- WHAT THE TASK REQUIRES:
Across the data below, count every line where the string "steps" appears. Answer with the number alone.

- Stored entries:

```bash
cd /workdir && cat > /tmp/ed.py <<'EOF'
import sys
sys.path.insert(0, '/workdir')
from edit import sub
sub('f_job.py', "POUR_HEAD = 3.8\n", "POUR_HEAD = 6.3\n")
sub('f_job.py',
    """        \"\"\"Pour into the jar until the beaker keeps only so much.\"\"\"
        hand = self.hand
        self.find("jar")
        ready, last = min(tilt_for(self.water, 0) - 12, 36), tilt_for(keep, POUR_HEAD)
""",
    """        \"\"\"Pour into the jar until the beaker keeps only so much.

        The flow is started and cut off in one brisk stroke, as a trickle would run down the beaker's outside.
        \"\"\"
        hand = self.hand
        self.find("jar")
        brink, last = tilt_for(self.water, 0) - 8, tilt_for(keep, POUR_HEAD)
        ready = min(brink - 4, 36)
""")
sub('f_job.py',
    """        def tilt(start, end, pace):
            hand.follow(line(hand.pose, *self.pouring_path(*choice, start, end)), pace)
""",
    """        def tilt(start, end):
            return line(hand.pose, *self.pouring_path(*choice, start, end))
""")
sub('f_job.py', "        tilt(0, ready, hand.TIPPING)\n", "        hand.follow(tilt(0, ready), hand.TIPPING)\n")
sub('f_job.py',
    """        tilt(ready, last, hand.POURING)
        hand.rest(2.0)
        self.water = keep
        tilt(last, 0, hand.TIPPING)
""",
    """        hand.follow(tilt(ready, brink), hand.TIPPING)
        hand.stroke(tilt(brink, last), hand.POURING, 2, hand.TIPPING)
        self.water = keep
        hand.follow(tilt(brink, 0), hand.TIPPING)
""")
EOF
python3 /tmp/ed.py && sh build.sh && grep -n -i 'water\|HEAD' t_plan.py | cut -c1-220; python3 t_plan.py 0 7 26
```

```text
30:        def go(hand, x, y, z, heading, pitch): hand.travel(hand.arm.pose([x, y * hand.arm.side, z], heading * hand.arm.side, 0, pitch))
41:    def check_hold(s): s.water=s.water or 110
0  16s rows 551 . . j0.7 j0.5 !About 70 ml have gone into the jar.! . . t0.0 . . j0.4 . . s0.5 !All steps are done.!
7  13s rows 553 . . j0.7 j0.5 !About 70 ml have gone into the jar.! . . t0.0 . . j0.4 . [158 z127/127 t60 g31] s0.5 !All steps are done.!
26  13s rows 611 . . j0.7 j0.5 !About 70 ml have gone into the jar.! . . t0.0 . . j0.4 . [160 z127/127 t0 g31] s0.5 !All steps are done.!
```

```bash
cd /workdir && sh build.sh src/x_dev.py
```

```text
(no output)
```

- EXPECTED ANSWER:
3